In Jade Chang’s debut novel, America giveth and America taketh away.
Charles Wang, a lovable, brash, and ambitious Chinese-American immigrant, achieves the ultimate American dream of making it rich in the land of the free only to have the financial crisis of 2008, the end-result of a freewheeling economy, take it all away. He’s left with his wife and three kids and the dream of returning to his native China to reclaim the ancestral land the communists took away from his family.

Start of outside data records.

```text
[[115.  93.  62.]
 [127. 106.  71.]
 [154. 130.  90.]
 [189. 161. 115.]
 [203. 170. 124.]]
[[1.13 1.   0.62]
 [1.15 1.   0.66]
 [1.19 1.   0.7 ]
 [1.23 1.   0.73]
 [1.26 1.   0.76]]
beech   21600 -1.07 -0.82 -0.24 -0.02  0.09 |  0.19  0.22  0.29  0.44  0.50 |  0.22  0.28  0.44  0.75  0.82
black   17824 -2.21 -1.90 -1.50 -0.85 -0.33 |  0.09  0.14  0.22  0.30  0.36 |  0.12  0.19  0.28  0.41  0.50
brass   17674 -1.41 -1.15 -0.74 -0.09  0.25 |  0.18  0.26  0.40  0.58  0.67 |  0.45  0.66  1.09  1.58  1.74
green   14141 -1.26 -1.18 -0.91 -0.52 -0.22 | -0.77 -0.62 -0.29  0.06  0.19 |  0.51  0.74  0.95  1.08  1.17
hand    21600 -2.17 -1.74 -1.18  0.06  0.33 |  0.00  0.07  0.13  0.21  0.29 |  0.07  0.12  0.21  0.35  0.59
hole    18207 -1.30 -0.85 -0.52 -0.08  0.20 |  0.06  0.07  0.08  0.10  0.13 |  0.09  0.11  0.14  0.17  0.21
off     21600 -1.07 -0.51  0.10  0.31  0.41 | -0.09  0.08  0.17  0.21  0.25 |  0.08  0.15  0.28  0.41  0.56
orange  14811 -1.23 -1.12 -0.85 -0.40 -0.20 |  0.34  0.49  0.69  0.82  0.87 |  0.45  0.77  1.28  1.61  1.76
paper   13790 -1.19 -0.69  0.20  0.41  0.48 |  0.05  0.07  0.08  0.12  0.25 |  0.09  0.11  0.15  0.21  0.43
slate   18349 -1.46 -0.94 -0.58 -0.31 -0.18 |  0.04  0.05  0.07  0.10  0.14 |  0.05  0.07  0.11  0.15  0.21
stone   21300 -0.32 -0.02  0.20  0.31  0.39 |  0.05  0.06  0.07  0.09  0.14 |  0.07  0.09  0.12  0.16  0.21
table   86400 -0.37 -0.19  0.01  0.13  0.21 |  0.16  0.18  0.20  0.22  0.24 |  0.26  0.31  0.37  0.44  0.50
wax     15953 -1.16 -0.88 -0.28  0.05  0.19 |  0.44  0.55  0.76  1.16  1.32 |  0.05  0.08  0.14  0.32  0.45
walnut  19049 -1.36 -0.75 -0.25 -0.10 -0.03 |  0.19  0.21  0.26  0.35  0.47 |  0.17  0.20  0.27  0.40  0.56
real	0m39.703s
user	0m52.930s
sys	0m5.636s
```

I started this novel expecting a lighthearted read and while the book has its share of amusing situations, it also shows how Charles Wang’s path to success included fighting or brazenly embracing stereotypes and prejudices against Chinese immigrants. His children, Saina, Andrew, and Grace, are born in the U.S. and raised in a world of privilege but they still deal with situations in which they are reminded of their otherness. It could be a stranger asking them where they are really from or their father making a comment that comes across as culturally insensitive. I appreciated that Chang does not shy away from depicting profoundly uncomfortable situations. I also like that Chang’s use of untranslated Chinese, similar to Junot Diaz’s use of Spanish throughout The Brief Wondrous Life of Oscar Wao, is another reminder that this particular story is intrinsically American but also rooted in the immigrant experience.
Ultimately, we follow the Wangs as they come to terms with their changed financial situation and figure out that family is more important than the trappings of success.